A great pair of headphones shouldn't only sound rich and balanced but should also be comfortable, versatile, well-built, and feature-packed. While you can get some surprisingly decent budget models, the best headphones tend to come with more extra features, like active noise cancelling (ANC), dedicated companion apps for customization, multi-device pairing, and NFC compatibility. While less expensive pairs of headphones tend to miss out on some of these premium features, you can still find some well-rounded and versatile options that provide great value.

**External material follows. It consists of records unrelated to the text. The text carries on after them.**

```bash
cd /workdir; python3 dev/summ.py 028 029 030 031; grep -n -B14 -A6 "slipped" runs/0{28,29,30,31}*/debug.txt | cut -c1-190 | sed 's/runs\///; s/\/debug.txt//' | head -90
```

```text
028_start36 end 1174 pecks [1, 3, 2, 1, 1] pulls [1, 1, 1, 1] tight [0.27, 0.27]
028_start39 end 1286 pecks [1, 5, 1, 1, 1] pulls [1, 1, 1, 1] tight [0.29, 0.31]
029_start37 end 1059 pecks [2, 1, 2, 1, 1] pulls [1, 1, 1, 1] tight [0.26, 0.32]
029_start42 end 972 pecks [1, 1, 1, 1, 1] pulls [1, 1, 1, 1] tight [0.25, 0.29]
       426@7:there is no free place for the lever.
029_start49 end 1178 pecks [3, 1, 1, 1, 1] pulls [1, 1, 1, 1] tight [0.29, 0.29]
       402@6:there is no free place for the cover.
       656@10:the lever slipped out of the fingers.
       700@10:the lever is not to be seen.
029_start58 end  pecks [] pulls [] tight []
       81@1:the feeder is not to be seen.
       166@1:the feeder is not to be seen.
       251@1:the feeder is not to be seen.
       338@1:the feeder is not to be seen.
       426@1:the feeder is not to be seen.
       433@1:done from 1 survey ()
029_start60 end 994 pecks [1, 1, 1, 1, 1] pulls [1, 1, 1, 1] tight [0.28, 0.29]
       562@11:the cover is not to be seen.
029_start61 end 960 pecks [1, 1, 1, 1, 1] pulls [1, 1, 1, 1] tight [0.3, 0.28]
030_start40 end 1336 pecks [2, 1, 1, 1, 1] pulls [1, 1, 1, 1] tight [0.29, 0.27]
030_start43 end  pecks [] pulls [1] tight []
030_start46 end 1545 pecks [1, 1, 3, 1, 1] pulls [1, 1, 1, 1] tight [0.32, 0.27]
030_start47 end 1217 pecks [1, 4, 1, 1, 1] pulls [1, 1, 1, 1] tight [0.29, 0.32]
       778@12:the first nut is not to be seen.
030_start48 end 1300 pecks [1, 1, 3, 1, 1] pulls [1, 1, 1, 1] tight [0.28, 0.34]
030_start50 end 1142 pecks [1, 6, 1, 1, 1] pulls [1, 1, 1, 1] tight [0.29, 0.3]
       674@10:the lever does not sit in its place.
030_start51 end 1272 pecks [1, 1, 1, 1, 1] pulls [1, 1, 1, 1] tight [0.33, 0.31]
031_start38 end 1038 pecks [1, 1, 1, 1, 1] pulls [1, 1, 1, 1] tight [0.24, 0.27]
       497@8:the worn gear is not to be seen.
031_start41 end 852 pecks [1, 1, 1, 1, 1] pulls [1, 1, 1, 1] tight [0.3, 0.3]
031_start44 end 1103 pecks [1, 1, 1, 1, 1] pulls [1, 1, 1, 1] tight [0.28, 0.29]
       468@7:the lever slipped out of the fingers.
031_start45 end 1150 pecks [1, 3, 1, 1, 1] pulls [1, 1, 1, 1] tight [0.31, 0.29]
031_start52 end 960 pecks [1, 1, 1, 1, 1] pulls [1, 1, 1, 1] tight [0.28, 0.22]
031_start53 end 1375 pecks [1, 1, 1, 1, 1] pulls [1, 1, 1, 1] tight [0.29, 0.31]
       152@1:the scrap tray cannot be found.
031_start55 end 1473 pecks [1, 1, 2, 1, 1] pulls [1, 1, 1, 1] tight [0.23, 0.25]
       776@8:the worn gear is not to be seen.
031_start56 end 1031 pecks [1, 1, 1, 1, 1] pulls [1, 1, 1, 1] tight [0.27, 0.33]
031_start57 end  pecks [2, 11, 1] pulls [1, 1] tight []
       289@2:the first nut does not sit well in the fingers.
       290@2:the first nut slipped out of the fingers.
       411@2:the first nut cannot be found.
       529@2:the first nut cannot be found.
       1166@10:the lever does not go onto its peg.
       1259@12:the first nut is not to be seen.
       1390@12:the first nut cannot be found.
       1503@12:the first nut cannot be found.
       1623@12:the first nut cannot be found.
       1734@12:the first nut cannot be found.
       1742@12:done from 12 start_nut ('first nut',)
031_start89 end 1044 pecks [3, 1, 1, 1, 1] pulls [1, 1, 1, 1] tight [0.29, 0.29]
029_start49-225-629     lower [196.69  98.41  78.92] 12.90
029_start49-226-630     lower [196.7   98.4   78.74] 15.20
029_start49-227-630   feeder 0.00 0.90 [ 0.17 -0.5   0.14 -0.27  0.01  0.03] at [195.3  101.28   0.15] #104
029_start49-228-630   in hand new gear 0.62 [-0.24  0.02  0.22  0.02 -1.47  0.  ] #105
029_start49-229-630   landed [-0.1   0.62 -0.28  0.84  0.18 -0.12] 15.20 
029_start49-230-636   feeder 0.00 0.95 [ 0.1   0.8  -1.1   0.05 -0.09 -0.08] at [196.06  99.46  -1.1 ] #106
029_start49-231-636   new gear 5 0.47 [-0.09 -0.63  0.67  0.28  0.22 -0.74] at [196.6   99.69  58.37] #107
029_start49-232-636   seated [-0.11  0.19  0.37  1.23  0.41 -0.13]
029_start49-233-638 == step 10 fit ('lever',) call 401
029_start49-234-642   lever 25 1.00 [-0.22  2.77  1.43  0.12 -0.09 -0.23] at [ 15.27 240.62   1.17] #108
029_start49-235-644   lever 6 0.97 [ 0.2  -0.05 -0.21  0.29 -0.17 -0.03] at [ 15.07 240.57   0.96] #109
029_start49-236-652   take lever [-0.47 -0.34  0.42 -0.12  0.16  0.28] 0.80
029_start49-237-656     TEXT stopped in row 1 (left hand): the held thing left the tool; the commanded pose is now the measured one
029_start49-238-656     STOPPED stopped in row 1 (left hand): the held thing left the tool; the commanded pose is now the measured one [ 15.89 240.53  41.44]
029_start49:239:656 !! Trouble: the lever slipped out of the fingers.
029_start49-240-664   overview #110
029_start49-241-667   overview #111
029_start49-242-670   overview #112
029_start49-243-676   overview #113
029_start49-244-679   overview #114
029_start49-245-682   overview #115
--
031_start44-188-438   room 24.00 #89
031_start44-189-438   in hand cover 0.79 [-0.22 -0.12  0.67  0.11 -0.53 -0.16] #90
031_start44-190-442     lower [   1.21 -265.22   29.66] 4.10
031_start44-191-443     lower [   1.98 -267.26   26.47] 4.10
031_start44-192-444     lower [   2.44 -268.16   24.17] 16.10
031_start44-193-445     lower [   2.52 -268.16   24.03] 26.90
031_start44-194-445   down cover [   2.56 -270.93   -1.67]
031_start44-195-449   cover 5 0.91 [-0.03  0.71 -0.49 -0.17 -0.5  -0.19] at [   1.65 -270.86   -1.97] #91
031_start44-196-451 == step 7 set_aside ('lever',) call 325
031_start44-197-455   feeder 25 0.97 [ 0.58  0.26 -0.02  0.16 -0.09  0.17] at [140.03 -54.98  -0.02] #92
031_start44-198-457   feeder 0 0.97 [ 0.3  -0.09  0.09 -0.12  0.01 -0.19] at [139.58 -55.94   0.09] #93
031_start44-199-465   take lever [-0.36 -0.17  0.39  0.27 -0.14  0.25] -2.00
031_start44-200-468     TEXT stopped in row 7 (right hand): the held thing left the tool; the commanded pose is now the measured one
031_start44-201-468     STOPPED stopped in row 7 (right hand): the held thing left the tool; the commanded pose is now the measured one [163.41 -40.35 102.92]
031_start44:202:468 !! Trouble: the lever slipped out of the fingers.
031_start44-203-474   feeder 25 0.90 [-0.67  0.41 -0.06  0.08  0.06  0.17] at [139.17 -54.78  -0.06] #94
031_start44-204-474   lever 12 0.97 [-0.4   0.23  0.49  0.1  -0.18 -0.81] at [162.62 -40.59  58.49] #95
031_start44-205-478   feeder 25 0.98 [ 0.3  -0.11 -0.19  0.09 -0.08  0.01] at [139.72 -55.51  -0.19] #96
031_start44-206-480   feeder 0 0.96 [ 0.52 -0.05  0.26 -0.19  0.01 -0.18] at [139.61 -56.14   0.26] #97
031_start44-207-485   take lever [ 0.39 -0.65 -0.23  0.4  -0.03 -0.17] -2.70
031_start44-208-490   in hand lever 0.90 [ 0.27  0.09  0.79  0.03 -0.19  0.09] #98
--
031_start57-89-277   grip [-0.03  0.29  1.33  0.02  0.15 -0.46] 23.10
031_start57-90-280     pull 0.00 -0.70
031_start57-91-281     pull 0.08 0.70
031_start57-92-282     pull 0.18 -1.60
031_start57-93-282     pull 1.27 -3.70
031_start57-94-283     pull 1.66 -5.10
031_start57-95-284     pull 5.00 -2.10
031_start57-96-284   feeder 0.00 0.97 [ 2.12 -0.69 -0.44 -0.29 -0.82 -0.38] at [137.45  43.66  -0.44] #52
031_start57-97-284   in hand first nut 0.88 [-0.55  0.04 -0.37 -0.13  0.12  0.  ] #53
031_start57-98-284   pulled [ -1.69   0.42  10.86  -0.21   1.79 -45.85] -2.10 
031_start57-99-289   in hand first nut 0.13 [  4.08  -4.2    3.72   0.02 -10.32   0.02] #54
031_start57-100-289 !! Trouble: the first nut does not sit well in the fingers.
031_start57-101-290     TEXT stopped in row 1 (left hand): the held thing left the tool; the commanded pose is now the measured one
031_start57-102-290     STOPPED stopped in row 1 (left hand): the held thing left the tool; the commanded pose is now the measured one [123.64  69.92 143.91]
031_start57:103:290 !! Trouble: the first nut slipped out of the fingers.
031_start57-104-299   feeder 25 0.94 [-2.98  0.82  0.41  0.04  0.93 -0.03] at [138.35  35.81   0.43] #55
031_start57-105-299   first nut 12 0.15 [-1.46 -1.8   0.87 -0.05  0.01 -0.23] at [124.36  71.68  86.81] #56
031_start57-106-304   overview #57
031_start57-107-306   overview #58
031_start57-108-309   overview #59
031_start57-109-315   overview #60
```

We've tested over 680 pairs of headphones, and below are our recommendations for the best headphones you can buy. See our picks for the best Bluetooth earbuds, the best wireless headphones, and the best noise cancelling headphones.

  1. Best Headphones

    The Sony WH-1000XM4 Wireless are the best headphones we've tested. Even though they're the previous generation of the Sony WH-1000XM5 Wireless, these premium over-ears have the edge when it comes to noise cancelling. Their ANC system does an outstanding job of blocking ambient sound, including rumbling engines and background conversations, so they're a great choice for commuting or traveling. Their battery lasts for roughly 37 hours with the ANC on, so you don't need to worry about running out of power during long days on the go. While Sony recently released a newer edition of these headphones, the Sony WH-1000XM5 Wireless, they aren't as comfortable for most people, and their ANC has a harder time blocking out noise in the bass range.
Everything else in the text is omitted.